Final answer:
To find the time when the patient's blood oxygen level was 92%, we set the modeled equation equal to 92 and solved for t using the quadratic formula. So the time is 3 pm.
Step-by-step explanation:
To estimate the time when the patient's blood oxygen level was 92%, we can start by setting the equation given for the blood oxygen level, L = -0.270t² + 3.57t + 80.6, equal to 92%.
So we get the equation:
-0.270t² + 3.57t + 80.6 = 92
First, we'll subtract 92 from both sides to set the equation to zero:
-0.270t² + 3.57t - 11.4 = 0
Now we must solve for t, which represents time. Since the equation is a quadratic, we can either factor it, complete the square, or use the quadratic formula. In this case, factoring may be complex, so the quadratic formula or graphing might be more convenient.
The quadratic formula is:
t = (-b ± √(b² - 4ac)) / (2a)
Where a = -0.270, b = 3.57, and c = -11.4.

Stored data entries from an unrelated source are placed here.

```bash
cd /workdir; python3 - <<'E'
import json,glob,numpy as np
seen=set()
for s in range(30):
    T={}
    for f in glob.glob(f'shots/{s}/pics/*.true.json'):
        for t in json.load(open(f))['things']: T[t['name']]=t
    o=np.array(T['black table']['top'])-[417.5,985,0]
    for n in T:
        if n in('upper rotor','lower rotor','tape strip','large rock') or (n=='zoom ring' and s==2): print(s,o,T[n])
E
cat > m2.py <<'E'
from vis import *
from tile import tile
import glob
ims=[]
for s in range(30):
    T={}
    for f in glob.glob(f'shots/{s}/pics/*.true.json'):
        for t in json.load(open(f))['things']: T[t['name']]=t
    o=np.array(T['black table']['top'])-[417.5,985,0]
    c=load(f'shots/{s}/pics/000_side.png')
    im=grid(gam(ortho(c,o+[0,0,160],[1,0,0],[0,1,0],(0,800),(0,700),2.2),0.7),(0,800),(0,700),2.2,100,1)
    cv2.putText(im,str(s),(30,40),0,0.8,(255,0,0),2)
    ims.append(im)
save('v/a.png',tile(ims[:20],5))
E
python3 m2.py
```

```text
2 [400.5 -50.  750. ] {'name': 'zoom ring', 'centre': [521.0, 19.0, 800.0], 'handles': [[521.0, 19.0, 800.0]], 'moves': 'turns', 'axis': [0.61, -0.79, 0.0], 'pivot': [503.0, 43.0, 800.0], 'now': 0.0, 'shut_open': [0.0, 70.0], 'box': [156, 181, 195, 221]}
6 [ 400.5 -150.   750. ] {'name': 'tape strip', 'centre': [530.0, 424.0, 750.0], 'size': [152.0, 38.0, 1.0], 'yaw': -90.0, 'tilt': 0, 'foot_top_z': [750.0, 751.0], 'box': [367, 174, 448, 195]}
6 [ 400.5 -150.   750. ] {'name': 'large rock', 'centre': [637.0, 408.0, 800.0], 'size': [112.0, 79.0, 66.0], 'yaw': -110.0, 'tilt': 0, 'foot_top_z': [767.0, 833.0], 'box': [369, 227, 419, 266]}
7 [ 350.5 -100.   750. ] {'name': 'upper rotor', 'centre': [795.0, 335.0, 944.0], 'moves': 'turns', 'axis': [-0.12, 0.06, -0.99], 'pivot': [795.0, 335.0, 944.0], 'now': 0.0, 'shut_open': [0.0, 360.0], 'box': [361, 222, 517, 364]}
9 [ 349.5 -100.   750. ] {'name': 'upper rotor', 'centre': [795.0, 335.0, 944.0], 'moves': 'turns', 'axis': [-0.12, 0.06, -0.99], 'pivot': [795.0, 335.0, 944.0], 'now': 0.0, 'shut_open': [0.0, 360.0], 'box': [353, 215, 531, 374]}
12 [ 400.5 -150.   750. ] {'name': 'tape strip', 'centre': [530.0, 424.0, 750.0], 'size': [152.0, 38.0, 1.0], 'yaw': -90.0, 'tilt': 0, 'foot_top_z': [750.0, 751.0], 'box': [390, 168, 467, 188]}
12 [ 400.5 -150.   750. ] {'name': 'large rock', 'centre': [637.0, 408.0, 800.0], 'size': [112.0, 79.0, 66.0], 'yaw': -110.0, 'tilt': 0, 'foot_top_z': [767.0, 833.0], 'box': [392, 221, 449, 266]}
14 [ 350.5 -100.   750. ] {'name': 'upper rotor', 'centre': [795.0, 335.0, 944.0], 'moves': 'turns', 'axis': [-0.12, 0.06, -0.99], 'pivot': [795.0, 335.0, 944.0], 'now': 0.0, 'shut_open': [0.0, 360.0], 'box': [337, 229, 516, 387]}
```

After calculating the discriminant (b² - 4ac) and then the two possible solutions for t, we should select the positive value that is closest to a whole number, because negative time does not make sense in this context, and we're estimating to the nearest hour. That will give us the approximate time when the blood oxygen level was 92%.
Finally, you would need to add the value of t (in hours) to the initial time to find the answer. If the initial time was not given, we would assume it to be 0 and just interpret the t value as the time of day on a 24-hour clock (where, for example, t=3 would mean 3 PM).